We decided to trust what many other services are doing and use the internet as a gateway between the user’s application environment and the service.
We created an agent called “controller,” which is our way of decoupling the environment from the service. It performs all IaaS API calls for the relevant environment, and all ssh (and later, winrm) connections are performed using the fabric plugin.

Cloudify Service Explained

After a lot of thought and effort, below is the solution we came up with, as well as an explanation of the various components.

  • Service components – As deployed today in AWS.
  • Monitoring & logging

When dealing with complex software systems, one of the first things you want to do in order to understand things better is monitor your system and make it easier to handle the logs. Exposing Cloudify as a usable service allows us to start this process correctly, monitor our product in a “real” environment, analyze it, and better understand its performance and points of failure.

  • Automating the process

Of course, when talking about a service, we need to keep in mind that when the usage increases, the system can fail and things can break. Hence, a quick recovery process is needed with as few manual tasks as possible.
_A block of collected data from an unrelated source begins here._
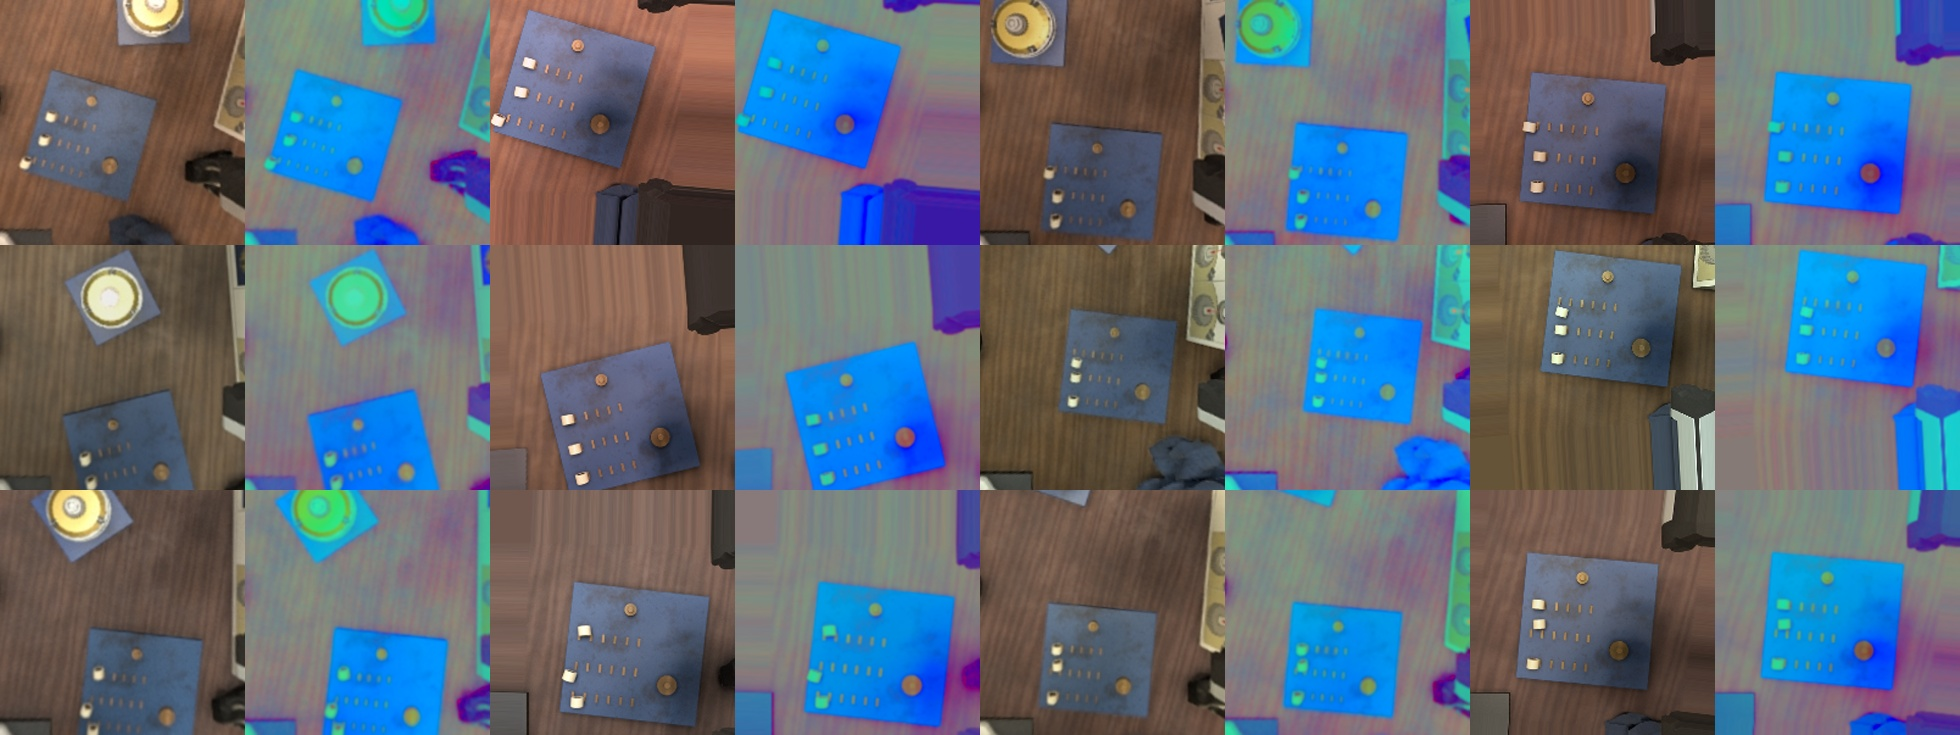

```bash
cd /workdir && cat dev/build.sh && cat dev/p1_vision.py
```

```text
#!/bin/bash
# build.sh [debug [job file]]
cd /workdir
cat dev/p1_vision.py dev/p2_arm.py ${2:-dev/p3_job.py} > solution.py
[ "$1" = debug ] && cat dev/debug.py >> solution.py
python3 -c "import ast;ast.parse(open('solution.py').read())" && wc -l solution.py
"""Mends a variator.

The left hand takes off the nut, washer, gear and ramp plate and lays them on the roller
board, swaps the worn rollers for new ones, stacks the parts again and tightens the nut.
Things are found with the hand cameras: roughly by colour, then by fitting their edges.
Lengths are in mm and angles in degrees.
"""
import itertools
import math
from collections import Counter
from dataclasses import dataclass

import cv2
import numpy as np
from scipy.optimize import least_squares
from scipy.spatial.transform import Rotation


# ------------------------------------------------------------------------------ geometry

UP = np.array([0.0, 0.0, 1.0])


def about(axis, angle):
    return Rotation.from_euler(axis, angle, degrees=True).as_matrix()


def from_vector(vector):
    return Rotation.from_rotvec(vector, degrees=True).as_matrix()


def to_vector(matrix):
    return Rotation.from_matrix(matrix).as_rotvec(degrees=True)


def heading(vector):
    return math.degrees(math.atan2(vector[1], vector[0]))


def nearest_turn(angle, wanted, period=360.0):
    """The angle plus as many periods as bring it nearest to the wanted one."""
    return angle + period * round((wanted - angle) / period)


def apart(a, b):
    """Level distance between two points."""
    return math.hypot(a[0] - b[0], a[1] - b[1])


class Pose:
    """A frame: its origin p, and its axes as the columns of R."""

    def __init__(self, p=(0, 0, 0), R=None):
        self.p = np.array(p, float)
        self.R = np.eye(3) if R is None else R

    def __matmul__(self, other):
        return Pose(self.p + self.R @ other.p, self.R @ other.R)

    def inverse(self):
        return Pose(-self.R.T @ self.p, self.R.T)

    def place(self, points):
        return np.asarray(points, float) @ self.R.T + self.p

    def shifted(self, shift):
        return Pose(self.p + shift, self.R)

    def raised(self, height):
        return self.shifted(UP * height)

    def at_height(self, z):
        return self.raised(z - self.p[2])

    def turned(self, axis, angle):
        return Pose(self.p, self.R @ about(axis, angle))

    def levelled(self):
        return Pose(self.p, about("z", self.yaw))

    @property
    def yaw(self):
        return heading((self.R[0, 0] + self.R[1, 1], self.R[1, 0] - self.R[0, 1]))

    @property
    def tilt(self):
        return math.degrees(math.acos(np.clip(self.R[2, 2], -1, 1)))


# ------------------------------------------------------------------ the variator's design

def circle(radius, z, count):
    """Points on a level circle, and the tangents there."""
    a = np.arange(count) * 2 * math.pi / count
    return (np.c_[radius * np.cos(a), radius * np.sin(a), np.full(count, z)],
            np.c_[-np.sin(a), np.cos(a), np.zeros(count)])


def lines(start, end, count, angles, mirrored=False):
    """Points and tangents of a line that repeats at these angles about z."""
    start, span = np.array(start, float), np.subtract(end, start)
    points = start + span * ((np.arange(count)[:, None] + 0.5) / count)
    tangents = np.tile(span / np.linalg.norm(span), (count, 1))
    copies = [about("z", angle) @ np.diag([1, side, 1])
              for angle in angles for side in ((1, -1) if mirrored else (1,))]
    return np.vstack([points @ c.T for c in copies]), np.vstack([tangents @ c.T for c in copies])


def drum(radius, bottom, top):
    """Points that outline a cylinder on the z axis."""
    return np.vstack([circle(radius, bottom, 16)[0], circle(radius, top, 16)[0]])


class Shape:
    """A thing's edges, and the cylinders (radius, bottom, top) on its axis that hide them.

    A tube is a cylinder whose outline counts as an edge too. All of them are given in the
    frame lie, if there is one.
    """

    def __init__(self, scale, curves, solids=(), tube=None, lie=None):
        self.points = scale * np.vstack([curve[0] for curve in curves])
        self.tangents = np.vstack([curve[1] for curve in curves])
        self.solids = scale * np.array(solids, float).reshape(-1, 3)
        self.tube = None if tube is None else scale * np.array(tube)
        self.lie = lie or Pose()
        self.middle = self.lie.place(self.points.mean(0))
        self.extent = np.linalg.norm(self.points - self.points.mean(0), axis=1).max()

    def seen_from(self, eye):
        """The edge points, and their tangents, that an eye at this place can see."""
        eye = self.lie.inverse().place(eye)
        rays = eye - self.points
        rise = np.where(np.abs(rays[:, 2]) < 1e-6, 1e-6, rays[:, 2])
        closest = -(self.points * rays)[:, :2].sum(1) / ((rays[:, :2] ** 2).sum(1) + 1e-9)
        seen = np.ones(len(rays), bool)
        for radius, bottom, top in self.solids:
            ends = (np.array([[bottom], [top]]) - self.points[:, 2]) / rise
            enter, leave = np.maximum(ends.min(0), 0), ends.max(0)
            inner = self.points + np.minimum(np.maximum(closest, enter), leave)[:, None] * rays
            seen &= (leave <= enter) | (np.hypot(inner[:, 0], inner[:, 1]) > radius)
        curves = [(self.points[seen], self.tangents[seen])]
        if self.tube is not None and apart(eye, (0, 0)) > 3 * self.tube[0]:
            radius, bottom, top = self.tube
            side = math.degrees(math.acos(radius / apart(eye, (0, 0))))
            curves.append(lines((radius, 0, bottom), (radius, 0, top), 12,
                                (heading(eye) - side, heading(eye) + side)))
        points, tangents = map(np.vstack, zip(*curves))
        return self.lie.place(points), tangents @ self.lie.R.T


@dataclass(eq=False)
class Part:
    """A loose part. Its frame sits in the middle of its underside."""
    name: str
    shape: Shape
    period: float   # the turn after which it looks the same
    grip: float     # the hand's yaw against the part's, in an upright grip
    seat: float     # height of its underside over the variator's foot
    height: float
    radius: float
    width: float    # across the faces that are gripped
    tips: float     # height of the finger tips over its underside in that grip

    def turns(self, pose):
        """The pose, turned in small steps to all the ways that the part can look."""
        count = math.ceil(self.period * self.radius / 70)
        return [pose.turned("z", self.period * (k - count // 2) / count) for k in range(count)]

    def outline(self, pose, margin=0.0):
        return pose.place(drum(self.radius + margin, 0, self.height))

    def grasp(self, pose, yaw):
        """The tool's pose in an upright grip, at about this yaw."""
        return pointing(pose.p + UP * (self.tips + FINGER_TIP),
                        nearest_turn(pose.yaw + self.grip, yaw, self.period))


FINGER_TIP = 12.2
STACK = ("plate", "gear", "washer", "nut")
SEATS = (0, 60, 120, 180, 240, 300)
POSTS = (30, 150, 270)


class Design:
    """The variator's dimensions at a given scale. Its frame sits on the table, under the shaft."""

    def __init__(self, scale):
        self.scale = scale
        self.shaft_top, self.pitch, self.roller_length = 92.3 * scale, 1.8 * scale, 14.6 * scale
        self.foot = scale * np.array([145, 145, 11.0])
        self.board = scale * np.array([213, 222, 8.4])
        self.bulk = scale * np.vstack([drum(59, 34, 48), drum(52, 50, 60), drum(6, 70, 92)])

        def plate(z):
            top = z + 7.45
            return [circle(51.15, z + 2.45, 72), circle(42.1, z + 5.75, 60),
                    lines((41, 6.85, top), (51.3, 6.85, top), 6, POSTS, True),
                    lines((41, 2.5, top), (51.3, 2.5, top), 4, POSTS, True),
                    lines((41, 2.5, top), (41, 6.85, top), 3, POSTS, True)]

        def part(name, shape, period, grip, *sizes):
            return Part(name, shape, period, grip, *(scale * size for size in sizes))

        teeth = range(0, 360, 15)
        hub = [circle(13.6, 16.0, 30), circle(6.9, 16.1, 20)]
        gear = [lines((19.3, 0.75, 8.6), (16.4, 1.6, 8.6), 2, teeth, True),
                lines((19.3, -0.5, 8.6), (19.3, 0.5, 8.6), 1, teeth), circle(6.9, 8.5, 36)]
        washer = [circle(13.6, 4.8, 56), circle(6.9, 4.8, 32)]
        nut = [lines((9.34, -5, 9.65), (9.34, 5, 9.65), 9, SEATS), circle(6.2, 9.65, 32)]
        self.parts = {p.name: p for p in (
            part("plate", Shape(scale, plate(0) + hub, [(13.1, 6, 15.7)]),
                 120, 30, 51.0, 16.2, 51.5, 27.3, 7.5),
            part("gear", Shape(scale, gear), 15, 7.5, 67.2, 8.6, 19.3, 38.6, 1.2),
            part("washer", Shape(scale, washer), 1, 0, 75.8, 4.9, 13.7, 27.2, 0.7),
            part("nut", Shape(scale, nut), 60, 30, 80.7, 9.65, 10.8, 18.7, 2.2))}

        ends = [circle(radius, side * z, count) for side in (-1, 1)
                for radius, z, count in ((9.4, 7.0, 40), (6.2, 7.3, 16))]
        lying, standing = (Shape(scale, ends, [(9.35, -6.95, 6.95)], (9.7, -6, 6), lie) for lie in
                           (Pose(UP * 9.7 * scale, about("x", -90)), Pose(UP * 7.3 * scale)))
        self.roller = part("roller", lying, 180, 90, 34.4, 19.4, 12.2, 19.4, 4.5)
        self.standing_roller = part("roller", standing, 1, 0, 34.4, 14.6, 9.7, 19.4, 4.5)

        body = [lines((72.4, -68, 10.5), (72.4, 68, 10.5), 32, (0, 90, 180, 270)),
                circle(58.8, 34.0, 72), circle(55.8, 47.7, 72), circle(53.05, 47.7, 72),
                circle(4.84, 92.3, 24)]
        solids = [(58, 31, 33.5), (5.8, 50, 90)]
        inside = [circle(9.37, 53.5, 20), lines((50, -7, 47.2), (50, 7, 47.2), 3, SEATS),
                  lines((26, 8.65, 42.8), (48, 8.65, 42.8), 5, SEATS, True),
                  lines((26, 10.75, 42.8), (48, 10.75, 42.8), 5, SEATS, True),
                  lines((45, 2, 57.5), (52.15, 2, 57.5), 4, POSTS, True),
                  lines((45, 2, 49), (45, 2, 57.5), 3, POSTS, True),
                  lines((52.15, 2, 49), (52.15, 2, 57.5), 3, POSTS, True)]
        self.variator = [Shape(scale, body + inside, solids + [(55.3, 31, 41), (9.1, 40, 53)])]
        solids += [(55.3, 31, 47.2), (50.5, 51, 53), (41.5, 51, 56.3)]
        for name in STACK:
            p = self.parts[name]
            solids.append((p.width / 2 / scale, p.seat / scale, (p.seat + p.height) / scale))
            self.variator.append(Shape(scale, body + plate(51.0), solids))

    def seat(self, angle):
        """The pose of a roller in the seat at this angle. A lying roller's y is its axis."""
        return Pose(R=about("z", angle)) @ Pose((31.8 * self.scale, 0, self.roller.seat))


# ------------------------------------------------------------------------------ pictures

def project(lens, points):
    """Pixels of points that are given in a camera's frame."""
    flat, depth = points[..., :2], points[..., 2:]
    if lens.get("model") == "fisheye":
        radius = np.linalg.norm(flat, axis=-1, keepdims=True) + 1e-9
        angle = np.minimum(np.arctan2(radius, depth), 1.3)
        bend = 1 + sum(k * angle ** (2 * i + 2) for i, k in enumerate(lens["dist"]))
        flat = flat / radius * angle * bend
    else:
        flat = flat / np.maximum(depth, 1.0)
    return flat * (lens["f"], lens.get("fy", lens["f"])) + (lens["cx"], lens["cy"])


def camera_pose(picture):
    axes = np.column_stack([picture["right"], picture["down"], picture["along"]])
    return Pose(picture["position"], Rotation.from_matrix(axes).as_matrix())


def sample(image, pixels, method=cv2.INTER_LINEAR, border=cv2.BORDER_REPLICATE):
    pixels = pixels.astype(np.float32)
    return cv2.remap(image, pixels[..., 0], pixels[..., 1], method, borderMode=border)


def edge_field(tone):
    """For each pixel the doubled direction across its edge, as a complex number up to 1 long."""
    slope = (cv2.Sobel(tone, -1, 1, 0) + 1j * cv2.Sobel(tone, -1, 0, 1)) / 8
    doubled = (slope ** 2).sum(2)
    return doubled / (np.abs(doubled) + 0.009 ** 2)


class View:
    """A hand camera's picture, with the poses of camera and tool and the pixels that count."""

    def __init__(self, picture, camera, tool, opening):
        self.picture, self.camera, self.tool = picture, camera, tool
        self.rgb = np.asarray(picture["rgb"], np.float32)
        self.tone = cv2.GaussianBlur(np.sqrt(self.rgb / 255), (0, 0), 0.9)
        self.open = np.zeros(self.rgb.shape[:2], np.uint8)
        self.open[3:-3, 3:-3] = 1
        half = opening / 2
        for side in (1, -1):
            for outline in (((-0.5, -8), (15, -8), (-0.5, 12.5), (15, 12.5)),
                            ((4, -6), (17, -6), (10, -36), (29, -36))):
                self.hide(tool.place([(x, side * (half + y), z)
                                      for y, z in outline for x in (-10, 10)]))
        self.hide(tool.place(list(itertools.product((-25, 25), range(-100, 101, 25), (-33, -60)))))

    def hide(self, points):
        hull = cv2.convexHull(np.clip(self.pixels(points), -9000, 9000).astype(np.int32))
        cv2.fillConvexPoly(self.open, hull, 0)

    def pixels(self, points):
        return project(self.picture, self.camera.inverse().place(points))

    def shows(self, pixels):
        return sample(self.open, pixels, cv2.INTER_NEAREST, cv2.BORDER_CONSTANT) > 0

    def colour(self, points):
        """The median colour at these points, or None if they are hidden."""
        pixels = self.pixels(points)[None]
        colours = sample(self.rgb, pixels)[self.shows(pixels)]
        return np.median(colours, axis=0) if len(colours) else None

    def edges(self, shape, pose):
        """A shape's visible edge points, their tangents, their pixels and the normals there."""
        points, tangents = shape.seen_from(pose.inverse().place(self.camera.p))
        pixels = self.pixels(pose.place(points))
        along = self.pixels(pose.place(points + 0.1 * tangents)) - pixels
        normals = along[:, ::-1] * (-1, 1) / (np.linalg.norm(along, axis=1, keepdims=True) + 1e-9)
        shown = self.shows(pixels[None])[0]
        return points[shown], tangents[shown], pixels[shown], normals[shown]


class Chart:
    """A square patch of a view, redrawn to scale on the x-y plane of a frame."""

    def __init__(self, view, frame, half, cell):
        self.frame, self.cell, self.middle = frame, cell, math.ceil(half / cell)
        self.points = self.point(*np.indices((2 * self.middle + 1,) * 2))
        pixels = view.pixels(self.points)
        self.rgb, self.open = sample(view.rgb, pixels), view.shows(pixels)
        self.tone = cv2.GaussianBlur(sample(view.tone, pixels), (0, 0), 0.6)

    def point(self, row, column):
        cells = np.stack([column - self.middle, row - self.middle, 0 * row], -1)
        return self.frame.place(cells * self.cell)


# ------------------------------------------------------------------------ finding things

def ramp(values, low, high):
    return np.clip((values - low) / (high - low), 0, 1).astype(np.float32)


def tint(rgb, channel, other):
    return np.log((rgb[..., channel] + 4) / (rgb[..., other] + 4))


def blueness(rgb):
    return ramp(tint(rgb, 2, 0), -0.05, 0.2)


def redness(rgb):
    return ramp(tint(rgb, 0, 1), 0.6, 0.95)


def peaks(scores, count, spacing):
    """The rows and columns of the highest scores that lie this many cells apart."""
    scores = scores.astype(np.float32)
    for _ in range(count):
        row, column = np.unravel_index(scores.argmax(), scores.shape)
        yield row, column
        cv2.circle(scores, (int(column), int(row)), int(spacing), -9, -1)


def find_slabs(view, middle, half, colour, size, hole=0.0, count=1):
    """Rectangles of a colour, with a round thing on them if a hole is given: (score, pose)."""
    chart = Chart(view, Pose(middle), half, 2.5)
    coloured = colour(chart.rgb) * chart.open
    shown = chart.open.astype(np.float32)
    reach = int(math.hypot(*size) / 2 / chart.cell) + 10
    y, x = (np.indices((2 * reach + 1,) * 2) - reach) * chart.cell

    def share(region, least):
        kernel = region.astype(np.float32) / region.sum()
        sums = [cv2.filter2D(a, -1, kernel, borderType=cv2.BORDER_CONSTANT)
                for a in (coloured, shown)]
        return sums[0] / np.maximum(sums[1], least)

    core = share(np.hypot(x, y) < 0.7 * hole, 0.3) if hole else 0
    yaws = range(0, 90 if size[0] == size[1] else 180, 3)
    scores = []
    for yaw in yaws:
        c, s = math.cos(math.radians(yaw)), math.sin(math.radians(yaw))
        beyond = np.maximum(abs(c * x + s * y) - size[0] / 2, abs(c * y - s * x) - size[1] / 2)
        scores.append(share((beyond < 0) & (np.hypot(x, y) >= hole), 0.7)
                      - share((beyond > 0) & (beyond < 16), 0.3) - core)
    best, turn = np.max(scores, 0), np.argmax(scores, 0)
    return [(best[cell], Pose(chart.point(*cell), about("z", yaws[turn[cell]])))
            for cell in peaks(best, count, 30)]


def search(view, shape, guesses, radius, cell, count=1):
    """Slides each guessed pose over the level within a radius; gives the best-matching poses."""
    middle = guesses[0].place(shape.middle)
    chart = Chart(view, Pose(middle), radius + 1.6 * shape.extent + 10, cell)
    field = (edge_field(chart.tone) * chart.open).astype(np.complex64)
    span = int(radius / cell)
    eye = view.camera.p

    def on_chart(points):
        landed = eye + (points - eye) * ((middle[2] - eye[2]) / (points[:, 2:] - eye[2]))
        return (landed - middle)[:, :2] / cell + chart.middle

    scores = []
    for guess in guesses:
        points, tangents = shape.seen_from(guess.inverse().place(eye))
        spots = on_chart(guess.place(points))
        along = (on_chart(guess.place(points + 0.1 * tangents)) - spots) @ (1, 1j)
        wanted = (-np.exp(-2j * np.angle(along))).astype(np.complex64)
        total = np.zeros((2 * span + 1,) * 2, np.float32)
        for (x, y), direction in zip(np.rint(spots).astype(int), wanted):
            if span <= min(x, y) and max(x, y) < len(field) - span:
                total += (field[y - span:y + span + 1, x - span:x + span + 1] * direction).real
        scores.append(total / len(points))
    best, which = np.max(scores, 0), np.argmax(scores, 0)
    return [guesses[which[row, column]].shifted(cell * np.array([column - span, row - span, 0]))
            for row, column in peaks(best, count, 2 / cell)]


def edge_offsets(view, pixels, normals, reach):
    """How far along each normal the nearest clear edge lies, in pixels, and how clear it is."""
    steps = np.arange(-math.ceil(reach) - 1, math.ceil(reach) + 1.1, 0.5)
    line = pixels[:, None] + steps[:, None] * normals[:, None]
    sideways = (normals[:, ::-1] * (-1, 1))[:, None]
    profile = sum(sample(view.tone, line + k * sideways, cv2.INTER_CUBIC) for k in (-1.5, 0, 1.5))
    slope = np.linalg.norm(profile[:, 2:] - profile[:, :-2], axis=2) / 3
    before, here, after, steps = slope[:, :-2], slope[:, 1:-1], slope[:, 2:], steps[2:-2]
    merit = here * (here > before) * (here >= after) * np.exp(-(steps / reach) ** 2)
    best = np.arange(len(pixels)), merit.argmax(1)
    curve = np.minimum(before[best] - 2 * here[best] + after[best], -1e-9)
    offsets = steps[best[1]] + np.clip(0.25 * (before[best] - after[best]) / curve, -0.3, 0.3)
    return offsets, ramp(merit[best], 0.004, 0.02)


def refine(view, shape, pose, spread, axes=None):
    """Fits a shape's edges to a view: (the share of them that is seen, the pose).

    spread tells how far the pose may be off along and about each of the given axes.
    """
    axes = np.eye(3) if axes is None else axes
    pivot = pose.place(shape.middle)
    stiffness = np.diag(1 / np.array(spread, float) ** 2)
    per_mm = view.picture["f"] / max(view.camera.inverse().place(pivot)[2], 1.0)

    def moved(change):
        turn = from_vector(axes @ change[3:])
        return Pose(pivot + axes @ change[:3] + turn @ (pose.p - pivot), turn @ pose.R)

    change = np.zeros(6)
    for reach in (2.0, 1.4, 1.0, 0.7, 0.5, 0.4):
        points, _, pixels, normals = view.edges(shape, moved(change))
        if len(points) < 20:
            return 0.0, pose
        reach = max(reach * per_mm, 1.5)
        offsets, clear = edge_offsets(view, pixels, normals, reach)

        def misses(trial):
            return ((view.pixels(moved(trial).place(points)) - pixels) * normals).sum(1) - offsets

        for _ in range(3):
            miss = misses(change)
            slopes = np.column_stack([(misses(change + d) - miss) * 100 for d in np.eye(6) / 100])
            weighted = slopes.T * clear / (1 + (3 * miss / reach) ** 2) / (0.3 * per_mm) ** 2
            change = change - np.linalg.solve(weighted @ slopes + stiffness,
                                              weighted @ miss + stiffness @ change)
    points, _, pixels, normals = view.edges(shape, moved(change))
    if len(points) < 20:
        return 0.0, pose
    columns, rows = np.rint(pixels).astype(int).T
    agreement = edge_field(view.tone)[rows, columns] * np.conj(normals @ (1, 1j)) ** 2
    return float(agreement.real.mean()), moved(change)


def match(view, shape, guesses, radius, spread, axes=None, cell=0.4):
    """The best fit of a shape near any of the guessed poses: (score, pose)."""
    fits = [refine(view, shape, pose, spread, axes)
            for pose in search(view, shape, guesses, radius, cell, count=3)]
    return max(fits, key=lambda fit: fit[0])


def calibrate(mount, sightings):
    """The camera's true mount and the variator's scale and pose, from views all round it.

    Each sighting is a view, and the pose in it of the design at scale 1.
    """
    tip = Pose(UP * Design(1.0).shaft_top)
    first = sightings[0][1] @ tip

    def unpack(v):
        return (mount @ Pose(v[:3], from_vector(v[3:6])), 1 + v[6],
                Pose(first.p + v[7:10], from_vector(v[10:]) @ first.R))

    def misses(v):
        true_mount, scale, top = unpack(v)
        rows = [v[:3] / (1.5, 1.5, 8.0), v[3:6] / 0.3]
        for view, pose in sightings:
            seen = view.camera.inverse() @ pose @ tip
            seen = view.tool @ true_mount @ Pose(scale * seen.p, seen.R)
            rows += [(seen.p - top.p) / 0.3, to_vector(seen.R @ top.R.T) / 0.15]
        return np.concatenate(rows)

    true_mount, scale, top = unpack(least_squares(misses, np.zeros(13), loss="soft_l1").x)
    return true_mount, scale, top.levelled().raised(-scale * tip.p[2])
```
We created an agent to handle this process. Basically it’s a machine which “lives” in the same environment as our service and contains all the scripts and tasks to recoverhealupdatescale it. We call it the “supervisor.” Funnily enough, most of the process for creating Cloudify Service is actually done by Cloudify.

Conclusion

The purpose of this post was to describe an internal process which the Cloudify R&D Team created. The goal is to share an approach for solving some of the problems we came across and encourage those facing similar problems to think about trying do the same. As with all things in life, you will have your fair share of struggles on the way – we sure did (mainly security issues and conflicts with our original product code). But once you overcome them, things get much easier.